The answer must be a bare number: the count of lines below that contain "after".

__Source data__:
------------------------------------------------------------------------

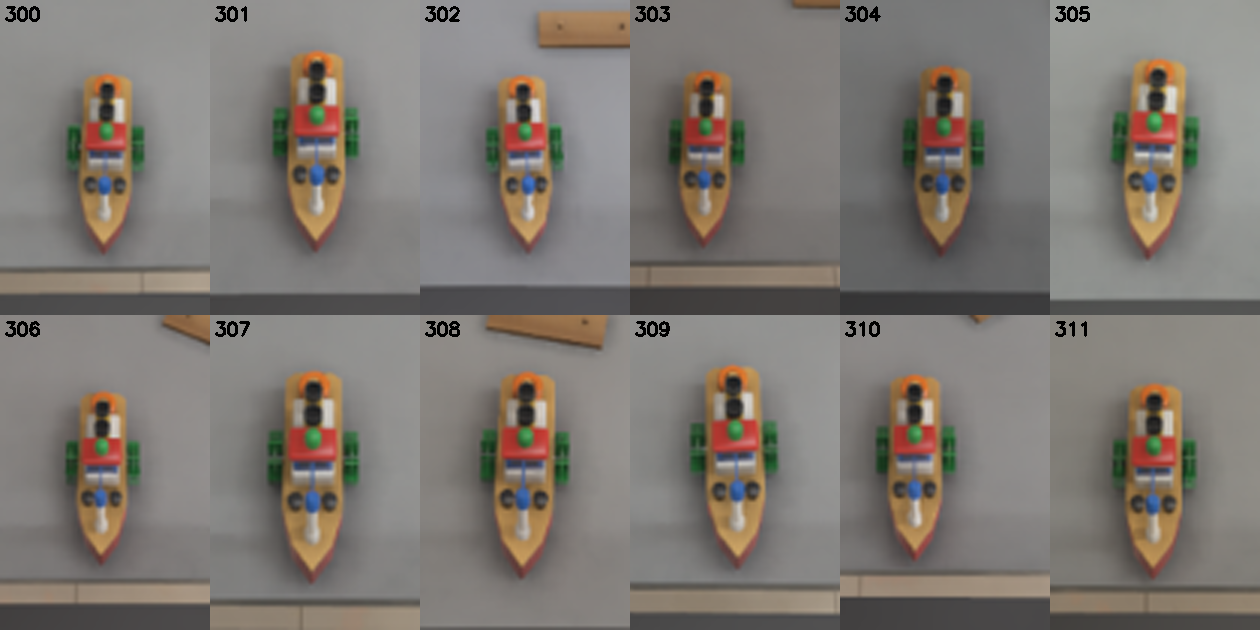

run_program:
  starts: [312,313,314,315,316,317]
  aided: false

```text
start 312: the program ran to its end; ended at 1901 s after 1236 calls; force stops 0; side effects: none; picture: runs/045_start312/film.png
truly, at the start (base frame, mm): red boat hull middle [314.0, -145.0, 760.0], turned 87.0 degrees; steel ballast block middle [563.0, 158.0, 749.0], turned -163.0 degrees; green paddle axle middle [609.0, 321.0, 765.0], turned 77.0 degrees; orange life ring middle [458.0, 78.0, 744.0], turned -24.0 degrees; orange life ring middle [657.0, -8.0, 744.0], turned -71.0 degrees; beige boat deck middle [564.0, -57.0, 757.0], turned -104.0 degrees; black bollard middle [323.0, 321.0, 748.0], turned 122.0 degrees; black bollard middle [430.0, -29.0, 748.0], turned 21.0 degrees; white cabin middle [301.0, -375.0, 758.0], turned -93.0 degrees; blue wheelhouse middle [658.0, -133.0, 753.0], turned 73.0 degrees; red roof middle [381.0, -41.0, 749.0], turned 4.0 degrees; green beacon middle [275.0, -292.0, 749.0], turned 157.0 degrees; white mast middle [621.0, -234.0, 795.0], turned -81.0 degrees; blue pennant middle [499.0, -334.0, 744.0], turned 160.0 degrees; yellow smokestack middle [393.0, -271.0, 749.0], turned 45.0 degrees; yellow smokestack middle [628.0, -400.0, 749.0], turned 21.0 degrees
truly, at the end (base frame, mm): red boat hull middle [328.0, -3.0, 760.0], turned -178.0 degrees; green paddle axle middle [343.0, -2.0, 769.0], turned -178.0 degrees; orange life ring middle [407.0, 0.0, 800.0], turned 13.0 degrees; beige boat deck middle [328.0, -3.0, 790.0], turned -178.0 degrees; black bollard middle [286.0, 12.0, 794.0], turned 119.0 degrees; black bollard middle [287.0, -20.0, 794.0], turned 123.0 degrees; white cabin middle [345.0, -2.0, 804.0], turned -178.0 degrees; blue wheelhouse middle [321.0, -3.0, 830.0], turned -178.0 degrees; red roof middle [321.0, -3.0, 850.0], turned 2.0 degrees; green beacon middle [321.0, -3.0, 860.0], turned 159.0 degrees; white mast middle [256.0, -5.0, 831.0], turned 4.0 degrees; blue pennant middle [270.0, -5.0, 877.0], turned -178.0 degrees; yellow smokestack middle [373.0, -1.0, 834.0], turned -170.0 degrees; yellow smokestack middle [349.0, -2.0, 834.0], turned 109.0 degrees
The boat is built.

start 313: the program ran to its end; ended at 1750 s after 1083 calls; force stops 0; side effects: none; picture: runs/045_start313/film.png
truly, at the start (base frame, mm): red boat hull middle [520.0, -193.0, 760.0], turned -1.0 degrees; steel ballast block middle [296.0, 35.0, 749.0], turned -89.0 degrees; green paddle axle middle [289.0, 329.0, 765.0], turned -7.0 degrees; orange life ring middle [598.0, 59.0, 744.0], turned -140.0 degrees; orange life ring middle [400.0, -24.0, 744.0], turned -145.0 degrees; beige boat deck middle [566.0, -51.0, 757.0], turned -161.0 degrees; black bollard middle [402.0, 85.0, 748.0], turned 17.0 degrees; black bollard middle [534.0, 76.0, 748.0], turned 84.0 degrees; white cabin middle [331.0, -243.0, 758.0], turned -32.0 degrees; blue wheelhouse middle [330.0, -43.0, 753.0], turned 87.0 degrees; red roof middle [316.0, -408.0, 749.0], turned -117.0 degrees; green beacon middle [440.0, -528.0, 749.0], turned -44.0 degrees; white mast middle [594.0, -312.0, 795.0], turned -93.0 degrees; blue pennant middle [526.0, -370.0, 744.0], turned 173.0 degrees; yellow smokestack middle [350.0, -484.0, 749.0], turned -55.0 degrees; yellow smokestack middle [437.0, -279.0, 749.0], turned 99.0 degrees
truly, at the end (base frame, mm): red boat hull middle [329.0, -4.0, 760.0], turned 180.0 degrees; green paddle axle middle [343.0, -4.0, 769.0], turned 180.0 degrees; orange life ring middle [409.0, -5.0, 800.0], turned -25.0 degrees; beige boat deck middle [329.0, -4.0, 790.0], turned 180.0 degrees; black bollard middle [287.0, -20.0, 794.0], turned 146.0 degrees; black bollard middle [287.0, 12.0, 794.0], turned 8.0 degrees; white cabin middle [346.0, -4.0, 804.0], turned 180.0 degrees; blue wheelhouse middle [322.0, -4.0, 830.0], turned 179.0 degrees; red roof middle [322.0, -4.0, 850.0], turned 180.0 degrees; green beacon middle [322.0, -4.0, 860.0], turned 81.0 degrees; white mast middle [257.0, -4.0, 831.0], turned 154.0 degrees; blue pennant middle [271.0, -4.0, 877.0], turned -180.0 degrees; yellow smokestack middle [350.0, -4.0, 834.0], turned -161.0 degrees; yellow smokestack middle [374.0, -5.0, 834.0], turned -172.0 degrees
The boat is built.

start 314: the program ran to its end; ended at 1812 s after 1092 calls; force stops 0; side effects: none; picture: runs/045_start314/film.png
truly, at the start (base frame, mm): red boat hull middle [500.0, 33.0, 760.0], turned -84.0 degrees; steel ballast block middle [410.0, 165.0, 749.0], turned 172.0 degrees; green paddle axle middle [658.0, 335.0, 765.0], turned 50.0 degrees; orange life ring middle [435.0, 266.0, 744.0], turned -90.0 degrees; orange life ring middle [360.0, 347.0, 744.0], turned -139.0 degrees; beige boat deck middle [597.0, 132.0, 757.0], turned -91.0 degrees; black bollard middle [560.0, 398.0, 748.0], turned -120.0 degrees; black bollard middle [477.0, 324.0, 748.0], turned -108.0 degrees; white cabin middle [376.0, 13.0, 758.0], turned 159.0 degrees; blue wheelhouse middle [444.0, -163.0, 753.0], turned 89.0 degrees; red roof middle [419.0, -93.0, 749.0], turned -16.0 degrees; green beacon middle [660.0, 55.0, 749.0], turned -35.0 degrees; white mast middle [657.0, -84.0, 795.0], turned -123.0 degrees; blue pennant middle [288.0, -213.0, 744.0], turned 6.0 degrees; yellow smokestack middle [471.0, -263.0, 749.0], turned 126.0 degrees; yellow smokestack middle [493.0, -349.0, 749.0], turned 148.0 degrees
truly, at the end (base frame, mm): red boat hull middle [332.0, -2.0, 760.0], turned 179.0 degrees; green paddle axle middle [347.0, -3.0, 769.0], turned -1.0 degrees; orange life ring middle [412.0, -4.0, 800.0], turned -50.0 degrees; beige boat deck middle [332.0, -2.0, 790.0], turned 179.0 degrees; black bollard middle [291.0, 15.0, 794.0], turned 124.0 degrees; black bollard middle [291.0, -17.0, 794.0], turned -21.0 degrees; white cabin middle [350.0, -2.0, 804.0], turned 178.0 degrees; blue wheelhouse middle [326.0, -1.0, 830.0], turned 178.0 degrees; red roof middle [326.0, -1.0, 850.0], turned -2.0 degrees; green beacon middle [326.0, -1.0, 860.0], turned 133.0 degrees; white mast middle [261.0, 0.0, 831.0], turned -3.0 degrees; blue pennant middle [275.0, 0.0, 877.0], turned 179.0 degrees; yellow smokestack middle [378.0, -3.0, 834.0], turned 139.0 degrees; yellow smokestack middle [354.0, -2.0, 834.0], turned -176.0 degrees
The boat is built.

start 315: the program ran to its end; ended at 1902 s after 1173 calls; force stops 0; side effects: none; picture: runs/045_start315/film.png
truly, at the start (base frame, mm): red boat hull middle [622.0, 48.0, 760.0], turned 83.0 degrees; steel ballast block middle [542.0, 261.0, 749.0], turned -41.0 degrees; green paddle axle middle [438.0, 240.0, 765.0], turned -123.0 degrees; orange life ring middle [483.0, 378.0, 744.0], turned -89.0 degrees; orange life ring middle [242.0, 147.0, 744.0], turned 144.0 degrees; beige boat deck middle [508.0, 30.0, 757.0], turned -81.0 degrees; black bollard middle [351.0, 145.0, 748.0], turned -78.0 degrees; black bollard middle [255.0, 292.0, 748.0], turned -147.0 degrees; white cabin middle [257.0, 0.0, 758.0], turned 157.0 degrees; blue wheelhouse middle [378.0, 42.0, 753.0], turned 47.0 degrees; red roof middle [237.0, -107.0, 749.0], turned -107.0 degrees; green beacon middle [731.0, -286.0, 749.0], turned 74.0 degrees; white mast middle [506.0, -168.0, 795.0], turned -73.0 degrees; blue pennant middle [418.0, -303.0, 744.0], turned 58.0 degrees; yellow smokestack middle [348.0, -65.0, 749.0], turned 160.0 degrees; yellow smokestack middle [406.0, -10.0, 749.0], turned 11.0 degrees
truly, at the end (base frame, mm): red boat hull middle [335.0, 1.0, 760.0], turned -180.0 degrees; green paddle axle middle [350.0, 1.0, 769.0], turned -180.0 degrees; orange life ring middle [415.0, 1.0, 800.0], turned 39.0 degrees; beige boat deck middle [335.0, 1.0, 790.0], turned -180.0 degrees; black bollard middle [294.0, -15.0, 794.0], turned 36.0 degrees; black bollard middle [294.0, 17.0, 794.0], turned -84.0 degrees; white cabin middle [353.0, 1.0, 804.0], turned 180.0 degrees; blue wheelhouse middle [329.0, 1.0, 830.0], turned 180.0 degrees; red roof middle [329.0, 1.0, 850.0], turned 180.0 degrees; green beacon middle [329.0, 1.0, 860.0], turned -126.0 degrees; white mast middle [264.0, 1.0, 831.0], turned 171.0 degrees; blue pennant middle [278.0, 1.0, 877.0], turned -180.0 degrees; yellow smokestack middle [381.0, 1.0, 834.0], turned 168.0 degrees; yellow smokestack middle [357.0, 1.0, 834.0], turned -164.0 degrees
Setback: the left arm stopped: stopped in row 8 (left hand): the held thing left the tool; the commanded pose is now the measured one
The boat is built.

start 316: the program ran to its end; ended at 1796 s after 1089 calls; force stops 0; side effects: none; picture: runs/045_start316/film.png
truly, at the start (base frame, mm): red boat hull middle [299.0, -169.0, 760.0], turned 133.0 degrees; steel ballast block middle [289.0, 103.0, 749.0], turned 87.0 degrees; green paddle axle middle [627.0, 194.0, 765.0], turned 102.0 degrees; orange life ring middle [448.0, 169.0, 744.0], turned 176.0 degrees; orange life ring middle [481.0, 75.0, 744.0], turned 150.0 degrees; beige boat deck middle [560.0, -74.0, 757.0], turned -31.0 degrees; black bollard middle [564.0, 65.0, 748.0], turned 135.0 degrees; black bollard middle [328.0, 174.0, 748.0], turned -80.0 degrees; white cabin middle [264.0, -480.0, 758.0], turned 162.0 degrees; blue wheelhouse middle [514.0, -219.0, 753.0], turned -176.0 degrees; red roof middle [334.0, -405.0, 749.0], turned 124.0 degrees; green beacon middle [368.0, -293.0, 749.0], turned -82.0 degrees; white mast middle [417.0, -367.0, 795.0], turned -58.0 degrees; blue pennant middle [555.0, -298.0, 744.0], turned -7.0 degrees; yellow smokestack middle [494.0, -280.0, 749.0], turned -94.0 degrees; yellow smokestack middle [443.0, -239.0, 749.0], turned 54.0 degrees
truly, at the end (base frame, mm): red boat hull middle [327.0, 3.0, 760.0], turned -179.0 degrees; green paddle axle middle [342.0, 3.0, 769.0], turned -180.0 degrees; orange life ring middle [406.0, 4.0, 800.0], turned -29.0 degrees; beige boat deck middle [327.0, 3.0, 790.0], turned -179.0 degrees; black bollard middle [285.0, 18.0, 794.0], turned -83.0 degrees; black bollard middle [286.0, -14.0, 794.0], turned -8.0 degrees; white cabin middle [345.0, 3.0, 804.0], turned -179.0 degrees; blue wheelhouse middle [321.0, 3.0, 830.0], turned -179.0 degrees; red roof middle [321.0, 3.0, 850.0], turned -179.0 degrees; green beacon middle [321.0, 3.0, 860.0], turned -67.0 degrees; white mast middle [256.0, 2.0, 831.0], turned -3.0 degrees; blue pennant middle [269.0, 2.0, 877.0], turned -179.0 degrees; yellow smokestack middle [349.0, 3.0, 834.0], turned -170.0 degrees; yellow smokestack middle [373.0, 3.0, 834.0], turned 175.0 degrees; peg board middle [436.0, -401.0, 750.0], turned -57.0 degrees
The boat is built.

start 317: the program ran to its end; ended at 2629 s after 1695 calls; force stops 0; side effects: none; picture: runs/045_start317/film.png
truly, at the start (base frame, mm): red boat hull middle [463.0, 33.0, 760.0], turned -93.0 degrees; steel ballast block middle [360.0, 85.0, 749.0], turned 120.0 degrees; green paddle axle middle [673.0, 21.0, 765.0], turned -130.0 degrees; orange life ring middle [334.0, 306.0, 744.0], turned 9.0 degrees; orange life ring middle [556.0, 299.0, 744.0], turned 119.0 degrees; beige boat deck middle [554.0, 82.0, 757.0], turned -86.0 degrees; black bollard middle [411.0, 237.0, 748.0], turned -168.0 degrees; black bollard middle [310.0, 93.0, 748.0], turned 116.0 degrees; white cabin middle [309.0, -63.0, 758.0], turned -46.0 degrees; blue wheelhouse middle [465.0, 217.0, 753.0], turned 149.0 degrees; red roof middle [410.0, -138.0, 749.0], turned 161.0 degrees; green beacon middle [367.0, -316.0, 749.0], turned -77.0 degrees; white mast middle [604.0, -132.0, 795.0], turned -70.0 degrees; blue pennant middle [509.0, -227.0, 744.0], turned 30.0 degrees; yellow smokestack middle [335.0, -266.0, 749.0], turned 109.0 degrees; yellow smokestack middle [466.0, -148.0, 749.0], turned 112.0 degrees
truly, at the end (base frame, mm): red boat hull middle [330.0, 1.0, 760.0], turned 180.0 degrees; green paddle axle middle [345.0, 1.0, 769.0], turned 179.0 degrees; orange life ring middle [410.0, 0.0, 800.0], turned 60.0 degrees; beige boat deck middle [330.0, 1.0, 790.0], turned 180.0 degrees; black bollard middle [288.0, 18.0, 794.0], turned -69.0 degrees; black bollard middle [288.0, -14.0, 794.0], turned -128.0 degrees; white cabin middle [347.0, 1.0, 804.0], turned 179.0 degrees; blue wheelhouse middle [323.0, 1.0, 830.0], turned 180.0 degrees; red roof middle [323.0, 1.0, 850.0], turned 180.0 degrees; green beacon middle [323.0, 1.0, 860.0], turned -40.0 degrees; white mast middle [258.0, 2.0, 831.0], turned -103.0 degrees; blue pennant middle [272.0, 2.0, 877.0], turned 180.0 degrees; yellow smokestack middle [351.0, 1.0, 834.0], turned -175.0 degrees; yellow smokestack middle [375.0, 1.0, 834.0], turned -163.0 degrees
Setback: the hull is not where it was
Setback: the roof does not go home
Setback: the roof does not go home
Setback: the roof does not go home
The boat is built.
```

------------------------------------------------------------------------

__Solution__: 6